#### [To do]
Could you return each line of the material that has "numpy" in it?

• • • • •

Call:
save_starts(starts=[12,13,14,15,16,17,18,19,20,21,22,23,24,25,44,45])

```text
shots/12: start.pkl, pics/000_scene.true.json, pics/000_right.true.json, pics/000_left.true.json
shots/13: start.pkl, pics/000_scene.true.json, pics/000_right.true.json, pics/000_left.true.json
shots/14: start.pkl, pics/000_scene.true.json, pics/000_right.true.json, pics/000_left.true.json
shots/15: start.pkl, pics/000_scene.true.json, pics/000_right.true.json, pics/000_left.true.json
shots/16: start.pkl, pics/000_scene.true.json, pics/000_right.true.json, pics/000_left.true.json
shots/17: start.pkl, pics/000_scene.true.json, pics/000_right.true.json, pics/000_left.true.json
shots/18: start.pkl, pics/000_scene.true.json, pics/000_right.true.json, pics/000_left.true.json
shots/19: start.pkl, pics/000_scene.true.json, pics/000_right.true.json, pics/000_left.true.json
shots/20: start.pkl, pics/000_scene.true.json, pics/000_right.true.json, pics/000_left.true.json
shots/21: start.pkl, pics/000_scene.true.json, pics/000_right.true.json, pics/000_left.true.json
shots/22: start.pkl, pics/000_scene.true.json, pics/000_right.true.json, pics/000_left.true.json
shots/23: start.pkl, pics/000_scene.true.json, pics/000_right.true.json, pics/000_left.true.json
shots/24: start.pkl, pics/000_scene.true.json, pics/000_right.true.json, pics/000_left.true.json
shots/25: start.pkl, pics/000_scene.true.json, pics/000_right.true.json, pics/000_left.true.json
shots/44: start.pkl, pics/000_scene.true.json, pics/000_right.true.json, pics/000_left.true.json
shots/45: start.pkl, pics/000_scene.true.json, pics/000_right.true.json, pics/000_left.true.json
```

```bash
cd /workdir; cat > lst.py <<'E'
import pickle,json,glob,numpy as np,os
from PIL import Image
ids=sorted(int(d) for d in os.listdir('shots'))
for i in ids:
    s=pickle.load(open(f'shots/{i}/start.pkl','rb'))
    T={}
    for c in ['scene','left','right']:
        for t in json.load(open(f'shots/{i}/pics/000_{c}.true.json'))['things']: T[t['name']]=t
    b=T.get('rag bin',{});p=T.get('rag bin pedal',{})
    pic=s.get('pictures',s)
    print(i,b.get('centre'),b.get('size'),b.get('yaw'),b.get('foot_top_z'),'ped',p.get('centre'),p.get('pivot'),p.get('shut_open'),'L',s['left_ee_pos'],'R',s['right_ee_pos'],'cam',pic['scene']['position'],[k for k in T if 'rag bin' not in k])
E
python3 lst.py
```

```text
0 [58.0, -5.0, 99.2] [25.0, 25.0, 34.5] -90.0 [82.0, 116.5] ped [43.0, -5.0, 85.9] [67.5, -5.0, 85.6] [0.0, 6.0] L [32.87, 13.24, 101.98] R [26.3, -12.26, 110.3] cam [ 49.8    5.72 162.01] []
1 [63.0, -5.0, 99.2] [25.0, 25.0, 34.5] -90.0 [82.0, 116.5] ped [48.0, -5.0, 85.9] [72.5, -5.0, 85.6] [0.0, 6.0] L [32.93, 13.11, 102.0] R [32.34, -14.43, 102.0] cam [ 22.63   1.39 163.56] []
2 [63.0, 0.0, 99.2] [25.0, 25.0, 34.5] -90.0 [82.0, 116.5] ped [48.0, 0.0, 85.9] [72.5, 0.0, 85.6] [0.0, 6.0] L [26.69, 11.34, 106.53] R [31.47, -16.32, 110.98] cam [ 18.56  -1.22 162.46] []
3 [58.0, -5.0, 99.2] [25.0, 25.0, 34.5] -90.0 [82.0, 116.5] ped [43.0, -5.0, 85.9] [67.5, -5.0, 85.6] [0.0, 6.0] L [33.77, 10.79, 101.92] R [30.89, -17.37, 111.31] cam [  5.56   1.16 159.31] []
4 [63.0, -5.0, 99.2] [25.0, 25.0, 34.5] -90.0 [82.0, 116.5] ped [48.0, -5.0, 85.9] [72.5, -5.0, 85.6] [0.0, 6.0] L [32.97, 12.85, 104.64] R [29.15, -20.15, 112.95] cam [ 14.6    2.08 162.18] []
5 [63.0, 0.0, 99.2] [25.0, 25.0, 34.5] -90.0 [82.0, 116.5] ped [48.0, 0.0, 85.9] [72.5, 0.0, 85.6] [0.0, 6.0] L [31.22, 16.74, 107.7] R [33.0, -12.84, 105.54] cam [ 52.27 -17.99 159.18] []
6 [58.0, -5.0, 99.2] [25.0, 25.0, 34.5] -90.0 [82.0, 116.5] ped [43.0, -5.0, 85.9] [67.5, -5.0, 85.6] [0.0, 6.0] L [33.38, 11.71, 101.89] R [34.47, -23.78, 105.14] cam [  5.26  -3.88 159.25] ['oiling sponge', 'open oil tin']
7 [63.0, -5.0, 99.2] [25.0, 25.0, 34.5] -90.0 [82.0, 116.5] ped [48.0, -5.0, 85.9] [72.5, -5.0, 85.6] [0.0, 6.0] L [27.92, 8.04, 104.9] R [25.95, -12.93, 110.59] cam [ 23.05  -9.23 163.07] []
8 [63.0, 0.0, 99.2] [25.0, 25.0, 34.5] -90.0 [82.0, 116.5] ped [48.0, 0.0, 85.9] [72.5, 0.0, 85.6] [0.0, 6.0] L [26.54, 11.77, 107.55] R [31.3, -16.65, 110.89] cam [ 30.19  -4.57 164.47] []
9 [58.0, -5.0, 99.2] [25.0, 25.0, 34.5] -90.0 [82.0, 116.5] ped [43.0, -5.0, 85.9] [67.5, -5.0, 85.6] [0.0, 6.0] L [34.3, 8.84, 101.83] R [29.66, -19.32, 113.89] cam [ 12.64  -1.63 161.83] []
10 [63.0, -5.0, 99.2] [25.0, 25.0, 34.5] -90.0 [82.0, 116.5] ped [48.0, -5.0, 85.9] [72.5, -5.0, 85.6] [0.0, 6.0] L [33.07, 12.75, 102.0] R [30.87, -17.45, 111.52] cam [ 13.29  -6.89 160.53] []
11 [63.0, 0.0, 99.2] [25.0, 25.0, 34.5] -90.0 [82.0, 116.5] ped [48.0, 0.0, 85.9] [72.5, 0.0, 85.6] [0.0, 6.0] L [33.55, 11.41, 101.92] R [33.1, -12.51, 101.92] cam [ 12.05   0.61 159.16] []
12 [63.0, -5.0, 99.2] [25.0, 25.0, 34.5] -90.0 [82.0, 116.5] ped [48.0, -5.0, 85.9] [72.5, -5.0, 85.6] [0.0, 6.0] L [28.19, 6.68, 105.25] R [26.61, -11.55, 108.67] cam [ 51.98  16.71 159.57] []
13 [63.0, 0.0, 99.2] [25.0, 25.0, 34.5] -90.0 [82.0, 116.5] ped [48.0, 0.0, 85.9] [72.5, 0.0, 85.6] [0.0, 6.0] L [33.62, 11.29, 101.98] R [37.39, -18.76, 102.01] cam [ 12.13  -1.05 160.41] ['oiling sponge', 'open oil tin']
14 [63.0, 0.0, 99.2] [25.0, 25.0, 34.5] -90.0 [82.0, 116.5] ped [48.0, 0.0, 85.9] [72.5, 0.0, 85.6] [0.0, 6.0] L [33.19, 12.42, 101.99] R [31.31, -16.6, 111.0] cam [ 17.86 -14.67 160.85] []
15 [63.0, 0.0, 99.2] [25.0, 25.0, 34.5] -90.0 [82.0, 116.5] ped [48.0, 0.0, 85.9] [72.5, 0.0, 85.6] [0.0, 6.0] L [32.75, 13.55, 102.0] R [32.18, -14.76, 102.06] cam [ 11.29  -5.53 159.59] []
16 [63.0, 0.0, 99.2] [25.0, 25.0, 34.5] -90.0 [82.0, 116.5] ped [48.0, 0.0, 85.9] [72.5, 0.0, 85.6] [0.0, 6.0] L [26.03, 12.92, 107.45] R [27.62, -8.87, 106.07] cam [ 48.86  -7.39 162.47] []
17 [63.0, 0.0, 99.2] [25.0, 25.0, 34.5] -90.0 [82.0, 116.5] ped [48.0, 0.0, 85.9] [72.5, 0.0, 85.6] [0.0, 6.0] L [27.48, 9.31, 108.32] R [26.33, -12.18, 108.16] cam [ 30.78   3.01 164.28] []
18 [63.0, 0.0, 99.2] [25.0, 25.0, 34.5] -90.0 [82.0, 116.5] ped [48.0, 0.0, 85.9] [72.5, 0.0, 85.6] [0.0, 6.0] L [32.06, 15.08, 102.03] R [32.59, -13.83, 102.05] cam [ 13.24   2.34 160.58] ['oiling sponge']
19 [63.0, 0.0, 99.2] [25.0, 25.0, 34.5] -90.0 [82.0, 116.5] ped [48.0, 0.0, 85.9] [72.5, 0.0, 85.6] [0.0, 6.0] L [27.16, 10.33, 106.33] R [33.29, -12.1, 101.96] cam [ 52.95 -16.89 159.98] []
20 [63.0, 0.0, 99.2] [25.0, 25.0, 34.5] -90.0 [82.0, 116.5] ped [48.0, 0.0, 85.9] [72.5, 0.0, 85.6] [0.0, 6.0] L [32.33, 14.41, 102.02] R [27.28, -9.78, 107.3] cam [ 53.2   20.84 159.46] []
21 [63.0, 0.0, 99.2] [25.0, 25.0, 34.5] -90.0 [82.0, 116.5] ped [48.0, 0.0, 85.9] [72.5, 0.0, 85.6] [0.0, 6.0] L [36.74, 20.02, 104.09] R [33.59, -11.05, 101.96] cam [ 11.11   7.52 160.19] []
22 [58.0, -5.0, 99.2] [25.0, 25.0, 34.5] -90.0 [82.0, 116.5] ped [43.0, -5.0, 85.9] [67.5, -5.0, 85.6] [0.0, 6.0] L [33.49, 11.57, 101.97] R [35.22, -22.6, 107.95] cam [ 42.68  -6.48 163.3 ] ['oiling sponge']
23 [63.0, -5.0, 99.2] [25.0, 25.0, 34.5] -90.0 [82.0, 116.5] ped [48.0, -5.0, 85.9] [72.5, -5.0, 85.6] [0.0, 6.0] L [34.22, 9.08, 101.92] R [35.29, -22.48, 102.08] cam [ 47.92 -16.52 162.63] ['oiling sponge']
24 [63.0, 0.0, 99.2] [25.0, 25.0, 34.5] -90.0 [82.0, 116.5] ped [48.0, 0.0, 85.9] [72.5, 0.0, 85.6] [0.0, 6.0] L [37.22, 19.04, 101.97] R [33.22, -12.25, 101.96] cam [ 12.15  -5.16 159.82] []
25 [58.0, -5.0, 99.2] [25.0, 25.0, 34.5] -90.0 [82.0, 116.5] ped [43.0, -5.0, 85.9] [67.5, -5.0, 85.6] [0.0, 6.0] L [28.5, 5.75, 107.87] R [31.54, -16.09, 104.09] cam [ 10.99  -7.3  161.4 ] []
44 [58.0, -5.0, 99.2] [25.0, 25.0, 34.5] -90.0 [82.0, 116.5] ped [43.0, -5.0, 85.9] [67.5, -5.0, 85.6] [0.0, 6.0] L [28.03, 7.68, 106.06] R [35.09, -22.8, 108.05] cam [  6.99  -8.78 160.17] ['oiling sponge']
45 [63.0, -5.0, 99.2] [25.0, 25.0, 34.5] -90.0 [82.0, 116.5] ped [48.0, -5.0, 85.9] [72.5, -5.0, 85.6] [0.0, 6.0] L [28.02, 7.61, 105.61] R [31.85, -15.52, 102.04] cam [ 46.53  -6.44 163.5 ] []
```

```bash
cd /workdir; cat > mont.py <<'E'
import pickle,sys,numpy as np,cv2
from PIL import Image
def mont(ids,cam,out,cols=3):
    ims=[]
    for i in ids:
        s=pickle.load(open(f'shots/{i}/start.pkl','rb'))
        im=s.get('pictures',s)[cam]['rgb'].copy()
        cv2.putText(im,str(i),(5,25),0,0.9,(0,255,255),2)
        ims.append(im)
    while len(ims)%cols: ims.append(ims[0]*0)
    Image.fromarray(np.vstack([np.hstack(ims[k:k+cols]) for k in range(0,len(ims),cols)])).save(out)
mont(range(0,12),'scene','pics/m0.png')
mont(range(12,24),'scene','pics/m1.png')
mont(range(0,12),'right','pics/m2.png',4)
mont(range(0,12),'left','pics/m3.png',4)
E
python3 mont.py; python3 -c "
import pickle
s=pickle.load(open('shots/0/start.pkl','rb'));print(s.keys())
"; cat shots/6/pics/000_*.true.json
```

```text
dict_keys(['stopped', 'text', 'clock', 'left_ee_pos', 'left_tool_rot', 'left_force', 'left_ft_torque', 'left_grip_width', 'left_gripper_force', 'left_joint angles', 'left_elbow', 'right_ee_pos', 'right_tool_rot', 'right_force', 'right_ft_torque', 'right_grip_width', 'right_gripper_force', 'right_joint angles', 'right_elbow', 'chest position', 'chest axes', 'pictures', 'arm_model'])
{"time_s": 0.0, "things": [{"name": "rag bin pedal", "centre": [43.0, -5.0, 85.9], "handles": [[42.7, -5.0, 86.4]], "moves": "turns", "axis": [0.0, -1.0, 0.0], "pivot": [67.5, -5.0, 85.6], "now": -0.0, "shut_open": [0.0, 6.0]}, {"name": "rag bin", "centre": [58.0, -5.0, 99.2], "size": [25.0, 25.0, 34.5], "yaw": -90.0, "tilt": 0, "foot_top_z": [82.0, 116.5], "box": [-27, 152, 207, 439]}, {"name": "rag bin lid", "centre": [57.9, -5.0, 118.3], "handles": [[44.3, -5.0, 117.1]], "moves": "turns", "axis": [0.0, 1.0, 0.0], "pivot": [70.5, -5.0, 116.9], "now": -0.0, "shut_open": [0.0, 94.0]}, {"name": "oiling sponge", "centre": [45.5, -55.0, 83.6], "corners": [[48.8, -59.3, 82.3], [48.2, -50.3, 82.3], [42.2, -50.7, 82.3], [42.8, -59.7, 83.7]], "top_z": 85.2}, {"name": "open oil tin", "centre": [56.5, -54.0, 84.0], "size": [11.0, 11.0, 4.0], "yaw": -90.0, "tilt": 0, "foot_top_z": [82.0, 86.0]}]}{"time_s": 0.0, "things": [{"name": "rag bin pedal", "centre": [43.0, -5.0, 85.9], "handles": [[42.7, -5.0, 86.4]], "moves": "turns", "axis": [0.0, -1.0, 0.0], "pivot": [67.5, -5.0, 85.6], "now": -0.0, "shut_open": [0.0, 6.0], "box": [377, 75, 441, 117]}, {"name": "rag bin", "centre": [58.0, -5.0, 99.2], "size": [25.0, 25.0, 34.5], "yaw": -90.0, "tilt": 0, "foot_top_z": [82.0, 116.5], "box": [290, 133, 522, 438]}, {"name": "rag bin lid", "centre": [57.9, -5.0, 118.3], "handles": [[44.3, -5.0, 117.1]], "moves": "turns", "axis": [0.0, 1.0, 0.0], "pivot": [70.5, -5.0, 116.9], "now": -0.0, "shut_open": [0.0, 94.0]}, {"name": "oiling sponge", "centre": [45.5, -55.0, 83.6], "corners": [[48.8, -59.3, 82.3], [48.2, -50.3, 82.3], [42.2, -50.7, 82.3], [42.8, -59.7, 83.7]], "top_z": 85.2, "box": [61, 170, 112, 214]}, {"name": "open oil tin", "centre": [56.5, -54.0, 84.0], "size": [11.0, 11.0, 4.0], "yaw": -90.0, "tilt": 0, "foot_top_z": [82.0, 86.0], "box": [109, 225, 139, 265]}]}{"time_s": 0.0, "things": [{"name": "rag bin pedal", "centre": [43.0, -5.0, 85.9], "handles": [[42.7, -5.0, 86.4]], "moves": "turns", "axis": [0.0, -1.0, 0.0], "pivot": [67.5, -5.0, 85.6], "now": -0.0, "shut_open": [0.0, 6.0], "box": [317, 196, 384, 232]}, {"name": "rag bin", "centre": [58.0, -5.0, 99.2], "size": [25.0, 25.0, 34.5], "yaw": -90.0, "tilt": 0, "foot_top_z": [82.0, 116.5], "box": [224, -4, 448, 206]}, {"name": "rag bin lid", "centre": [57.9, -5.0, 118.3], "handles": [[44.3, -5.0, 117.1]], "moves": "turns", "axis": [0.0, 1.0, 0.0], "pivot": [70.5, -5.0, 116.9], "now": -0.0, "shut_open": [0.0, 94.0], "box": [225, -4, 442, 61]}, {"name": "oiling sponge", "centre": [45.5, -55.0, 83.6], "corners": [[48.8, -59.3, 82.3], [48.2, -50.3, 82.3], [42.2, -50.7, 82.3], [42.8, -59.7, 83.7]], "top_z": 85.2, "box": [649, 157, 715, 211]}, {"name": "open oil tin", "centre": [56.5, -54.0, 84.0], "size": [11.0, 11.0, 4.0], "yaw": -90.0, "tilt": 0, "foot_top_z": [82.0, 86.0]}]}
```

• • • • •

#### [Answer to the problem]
import pickle,json,glob,numpy as np,os
import pickle,sys,numpy as np,cv2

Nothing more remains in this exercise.